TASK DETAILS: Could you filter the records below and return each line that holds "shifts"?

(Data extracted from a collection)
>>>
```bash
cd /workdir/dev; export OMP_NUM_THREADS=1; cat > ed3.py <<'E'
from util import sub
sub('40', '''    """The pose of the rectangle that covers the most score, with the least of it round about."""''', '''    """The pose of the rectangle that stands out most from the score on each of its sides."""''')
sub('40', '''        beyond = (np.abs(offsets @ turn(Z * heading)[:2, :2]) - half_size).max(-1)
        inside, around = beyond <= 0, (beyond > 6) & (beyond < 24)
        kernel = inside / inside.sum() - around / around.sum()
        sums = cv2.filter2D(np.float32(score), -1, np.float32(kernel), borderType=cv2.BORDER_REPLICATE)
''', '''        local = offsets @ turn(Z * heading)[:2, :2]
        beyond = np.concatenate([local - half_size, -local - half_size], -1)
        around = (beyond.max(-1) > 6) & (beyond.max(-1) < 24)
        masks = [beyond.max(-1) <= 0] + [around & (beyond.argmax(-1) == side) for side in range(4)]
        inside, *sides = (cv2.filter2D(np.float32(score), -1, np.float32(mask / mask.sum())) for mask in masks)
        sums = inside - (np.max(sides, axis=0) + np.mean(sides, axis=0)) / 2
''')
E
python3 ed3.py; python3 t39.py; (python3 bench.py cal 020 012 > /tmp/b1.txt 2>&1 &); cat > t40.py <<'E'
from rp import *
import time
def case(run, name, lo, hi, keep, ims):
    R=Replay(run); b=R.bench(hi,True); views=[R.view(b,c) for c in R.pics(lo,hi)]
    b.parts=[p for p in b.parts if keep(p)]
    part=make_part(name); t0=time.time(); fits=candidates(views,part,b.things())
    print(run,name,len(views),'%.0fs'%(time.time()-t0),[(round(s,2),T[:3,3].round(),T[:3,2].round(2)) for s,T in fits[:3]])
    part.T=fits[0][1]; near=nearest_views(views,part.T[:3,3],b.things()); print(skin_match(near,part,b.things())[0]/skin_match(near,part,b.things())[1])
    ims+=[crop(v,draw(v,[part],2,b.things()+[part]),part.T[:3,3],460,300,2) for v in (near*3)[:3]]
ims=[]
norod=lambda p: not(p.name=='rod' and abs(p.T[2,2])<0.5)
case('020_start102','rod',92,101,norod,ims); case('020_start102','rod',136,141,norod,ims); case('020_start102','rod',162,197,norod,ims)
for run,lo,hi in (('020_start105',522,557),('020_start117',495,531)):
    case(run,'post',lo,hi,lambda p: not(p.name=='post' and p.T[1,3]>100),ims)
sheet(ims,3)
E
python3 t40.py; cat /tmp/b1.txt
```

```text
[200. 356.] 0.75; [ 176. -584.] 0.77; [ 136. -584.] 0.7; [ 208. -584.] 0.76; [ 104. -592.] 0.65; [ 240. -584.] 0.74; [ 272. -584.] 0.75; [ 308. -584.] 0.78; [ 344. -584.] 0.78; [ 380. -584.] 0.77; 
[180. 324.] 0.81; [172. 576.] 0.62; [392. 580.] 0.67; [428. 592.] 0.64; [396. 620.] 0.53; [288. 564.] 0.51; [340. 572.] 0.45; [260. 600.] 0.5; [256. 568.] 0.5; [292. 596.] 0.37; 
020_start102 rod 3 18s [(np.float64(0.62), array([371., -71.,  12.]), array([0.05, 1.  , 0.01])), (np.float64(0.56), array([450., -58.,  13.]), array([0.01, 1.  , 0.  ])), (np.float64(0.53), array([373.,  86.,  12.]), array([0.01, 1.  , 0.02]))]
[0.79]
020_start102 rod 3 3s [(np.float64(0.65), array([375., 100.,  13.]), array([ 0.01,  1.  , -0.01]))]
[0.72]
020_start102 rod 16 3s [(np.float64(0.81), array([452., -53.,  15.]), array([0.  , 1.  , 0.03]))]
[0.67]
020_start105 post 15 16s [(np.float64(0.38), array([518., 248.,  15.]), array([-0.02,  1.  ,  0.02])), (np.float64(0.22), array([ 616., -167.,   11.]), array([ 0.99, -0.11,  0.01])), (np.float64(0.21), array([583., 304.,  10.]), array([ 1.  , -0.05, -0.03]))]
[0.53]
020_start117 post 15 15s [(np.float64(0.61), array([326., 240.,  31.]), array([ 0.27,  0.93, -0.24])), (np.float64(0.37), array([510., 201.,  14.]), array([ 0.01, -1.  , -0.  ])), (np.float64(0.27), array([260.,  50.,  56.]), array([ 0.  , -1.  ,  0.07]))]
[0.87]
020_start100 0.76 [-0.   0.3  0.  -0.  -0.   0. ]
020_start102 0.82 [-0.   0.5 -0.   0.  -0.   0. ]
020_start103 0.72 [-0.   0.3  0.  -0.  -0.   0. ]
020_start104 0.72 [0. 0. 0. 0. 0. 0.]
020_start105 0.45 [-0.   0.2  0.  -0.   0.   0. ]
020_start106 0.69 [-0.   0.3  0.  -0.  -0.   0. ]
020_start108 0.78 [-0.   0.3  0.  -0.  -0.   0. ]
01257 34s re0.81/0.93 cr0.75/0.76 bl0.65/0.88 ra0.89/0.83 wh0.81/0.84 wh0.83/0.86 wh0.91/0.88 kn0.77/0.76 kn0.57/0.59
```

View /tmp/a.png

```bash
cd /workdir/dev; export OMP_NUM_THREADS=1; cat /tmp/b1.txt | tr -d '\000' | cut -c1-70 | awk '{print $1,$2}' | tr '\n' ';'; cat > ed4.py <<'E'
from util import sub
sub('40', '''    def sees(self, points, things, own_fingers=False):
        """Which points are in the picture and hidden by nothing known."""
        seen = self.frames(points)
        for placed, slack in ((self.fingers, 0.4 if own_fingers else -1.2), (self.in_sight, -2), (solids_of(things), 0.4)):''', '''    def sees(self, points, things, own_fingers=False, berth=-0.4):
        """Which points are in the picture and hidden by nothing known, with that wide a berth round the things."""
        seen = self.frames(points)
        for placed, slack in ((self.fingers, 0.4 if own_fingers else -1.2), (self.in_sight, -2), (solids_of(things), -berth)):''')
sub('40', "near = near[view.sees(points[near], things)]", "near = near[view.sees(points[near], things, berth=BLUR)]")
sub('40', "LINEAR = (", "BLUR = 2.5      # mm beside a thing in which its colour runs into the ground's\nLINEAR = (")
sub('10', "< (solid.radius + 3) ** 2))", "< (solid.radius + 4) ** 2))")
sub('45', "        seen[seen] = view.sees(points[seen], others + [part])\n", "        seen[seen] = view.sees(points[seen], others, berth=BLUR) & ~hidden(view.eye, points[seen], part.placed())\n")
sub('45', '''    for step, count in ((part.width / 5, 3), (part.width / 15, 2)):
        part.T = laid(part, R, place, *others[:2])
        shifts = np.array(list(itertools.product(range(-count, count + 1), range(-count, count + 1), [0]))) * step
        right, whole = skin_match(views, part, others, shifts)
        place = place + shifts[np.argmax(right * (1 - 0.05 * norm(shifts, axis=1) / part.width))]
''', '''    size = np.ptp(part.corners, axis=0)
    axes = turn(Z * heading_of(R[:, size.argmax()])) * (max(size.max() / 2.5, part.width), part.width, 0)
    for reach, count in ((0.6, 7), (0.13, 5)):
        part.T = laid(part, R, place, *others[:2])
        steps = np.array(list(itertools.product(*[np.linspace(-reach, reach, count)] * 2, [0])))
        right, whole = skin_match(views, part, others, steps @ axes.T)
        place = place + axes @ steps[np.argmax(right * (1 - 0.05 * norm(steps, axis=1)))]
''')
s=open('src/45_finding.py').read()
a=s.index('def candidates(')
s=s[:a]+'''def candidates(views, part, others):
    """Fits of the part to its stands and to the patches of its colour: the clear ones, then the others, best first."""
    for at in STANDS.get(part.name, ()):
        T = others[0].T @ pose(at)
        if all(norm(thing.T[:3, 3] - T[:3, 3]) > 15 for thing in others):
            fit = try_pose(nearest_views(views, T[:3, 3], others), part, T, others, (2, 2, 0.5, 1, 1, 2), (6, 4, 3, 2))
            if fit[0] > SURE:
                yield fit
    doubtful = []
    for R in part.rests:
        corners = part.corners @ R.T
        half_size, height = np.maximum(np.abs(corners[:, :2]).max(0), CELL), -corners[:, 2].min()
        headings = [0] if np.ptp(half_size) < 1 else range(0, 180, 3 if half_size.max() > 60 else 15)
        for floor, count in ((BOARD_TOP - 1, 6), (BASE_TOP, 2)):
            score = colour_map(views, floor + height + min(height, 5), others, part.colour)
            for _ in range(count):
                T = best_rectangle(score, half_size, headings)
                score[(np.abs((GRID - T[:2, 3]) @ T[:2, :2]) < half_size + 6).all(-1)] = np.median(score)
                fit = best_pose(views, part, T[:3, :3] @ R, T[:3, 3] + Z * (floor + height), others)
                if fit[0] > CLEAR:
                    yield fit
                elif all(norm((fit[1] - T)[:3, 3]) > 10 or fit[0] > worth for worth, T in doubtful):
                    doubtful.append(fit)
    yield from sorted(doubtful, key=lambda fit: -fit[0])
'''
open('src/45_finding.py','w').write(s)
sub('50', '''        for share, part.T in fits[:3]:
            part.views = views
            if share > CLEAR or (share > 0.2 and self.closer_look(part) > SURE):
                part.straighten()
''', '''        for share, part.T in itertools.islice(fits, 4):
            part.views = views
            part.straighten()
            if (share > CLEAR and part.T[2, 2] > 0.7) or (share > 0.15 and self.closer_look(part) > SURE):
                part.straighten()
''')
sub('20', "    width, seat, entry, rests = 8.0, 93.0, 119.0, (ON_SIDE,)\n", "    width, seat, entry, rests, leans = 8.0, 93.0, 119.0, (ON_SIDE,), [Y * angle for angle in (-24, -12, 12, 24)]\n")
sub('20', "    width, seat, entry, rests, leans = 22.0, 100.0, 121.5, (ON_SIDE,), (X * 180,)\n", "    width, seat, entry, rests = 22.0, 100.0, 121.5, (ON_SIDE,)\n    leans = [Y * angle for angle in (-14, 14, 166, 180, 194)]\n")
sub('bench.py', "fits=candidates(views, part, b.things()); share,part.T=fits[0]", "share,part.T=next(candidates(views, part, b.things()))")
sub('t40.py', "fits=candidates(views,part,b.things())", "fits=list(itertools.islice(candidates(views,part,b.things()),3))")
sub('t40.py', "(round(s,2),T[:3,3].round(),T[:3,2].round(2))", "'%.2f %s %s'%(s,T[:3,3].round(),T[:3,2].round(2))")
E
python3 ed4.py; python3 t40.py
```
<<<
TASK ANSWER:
        shifts = np.array(list(itertools.product(range(-count, count + 1), range(-count, count + 1), [0]))) * step
        right, whole = skin_match(views, part, others, shifts)
        place = place + shifts[np.argmax(right * (1 - 0.05 * norm(shifts, axis=1) / part.width))]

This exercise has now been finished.